Inside Pika’s Write2File Binlog: Formats, Classes, and Operations Explained

Overview

Building on the previous introduction to Pika—a large‑capacity Redis‑compatible storage system—this article dives into the write2file data storage method used in Pika’s replication mechanism, explaining file formats, core classes, and essential operations.

What Is Pika?

Pika is a high‑capacity Redis storage developed by the 360 Web Platform DBA and infrastructure team. It is not meant to replace Redis but to complement it by providing persistent storage that addresses Redis’s limitations in large‑scale scenarios, such as slow recovery, costly master‑slave synchronization, single‑threaded bottlenecks, limited data capacity, and high memory costs.

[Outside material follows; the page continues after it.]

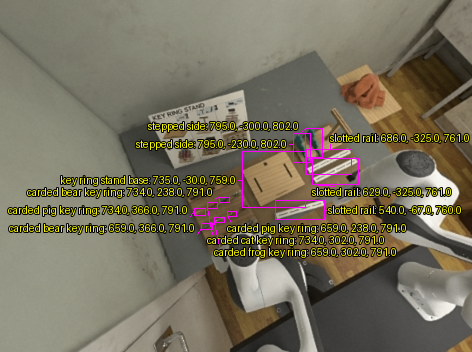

Binlog Replication Principle

The binlog system consists of two main files: manifest and write2file . The manifest records meta‑information (current log file number and offset), while each write2file+num file stores all Redis write commands and their parameters.

File Formats

Manifest file format:

Log offset (8 bytes) | con_offset (8 bytes, unused) | element count (4 bytes, unused) | log file number (4 bytes).

Binlog file format:

Each binlog file has a fixed size of 100 MB and is divided into 64 KB blocks. A record may span multiple blocks but never crosses into another binlog file, so a binlog file can exceed 100 MB.

Record format: Header | Cmd

Header: Record Length (3 bytes) | Timestamp (4 bytes) | Record Type (1 byte).

Cmd: The Redis command (partial or full) depending on the remaining space in the current block.

Implementation Classes

Version : Metadata class that maps the manifest file via mmap .

Binlog : Log class that maps the write2file file via mmap .

PikaBinlogSenderThread : Consumer thread that reads log files sequentially and processes the logs.

Basic Operations

Constructing a Binlog

//file_size can be set in the config, default 100MB
Binlog::Binlog(const std::string& binlog_path, const int file_size)

1.1 Create the binlog directory. 1.2 Check if the manifest file exists; create it if absent. 1.3 Initialize the Version class based on the manifest. 1.4 Locate the log file indicated by filenum in the manifest, position to pro_offset , and initialize log pointers, log length, and block count.

Updating Production Status

//pro_num: log file number
//pro_offset: log file offset
//Used when a full sync updates the slave’s binlog info
Status Binlog::SetProducerStatus(uint32_t pro_num, uint64_t pro_offset)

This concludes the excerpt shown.